Where fixed income fund managers are very often in agreement is in their lack of enthusiasm, verging on utter disdain for Japanese government bonds. Survey after survey reveals fund managers underweighting JGBs. Ten-year JGBs yield less than 2% and the currency’s overvalued; not an enticing combination.
But it’s tricky when Japan accounts for around 30% of many benchmarks. In answer to the question ‘How do you get around this?’ one fund manager glibly replied “We get our investors to change their benchmarks to exclude Japan.” And he was only half-joking.
Since 1990 JGB 10-year yields have glided down from around 7% to today’s 1.4%. What’s perplexing – and reinforcing the whiff of suspicion many investors have of Japanese bonds – is huge fall in yields occurring over a decade which has seen JGB issuance rocket and the outstanding volume more than double.

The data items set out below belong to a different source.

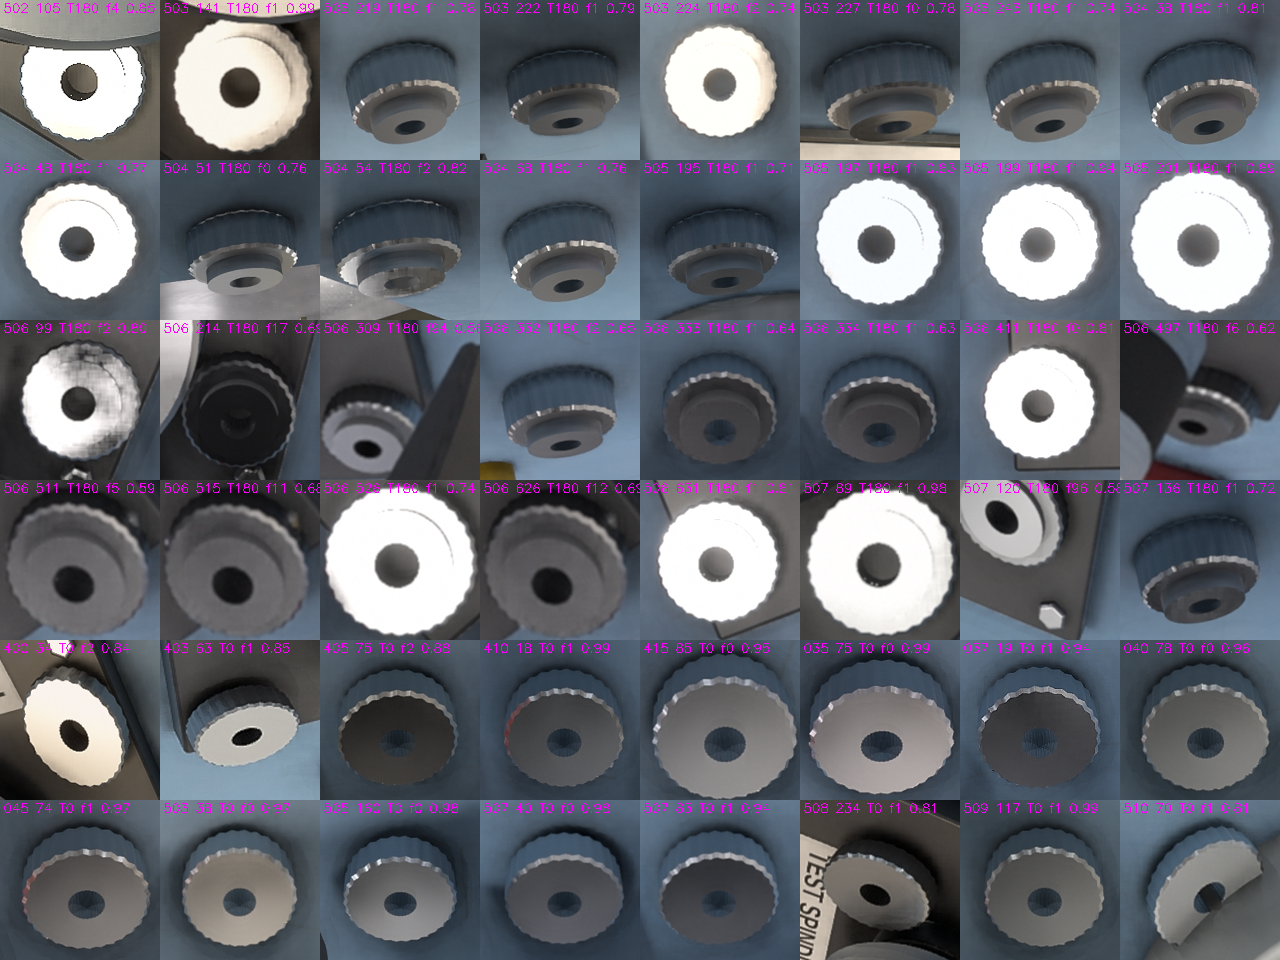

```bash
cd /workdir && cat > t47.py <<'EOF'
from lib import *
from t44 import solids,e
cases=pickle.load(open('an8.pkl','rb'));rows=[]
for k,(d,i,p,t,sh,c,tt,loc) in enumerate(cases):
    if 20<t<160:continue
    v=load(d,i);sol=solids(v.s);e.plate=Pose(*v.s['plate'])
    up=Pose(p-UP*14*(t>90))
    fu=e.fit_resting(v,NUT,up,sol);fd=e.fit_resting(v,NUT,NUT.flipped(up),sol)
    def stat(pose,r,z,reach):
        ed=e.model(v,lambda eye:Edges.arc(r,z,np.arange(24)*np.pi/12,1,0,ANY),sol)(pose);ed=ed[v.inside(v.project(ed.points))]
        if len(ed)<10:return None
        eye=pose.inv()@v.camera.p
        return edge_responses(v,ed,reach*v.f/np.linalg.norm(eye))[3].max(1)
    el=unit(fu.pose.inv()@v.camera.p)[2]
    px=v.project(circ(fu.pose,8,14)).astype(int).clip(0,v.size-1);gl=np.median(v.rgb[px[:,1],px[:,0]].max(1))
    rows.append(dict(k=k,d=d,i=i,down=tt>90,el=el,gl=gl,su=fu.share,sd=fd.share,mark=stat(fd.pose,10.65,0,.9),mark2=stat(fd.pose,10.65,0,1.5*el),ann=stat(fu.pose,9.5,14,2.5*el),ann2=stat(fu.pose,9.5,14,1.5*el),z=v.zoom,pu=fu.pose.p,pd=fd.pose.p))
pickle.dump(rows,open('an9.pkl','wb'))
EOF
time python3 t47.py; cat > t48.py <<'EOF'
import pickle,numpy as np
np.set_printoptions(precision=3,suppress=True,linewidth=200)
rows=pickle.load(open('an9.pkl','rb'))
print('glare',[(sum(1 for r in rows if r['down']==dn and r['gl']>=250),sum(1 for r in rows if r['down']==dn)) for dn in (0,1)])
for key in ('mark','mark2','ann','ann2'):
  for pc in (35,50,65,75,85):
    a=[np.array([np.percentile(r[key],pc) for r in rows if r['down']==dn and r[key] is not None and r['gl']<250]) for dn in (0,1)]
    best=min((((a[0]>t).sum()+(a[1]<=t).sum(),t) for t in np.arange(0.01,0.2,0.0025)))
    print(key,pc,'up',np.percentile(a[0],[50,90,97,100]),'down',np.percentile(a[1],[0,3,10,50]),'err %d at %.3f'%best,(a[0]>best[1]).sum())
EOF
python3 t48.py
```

As Magdalena Korb of Deutsche Bank Research in a recent report points out: “Bond prices are supposed to fall when risk grows or the supply of paper increases; in Japan’s case the two factors coincide.” The unbridled pace of public sector borrowing, the prospect of a government bail-out of the banking sector’s huge non-performing loans and downgrades from the international rating agencies ought to have de-stabilised the bond market or at least damaged demand for government bonds. But, it has not happened.
Korb suggests one reason is that because JGBs are concentrated in the portfolios of the top 10 large commercial banks, the government, using its close links with the banking system, can thus ensure that these banks buy the issues. In addition, Korb argues that the government has hindered the development of new financial products, which in turn has left the banks with little alternative to investing in the government bonds. However, today the financial sector holds nearly three-quarters of total volume in circulation, and this is what should make markets nervous.
“So far the Japanese banks have ignored the considerable risks inherent in their relatively large bond holdings, which would materialise if yields were to rise significantly for a sustained period and the holdings had to be written down, and such a decline would substantially erode their capital bases,” says Korb.
Given the increasing debt load, reaching perhaps 150% of GDP in 2003, the risks of a setback in the JGB market are growing. It has been estimated that a yield of 2.5% could set off a round of write-downs at banks and insurance companies. Deutsche Bank argue that a sell-off could and would be prevented by the Bank of Japan, despite its present objection to such action. Although there is currently rather little evidence of money moving abroad, problems may also arise should major investors consider opting for other investment instruments, particularly outside Japan.
“The renewed downgrading by Moody’s underscores the continuing deterioration in Japan’s situation,” states Korb. “And it prompts us to wonder how long the stability of the JGB market will hold up and whether potential price declines in the JGB market will hurt the business activities of Japanese banks.”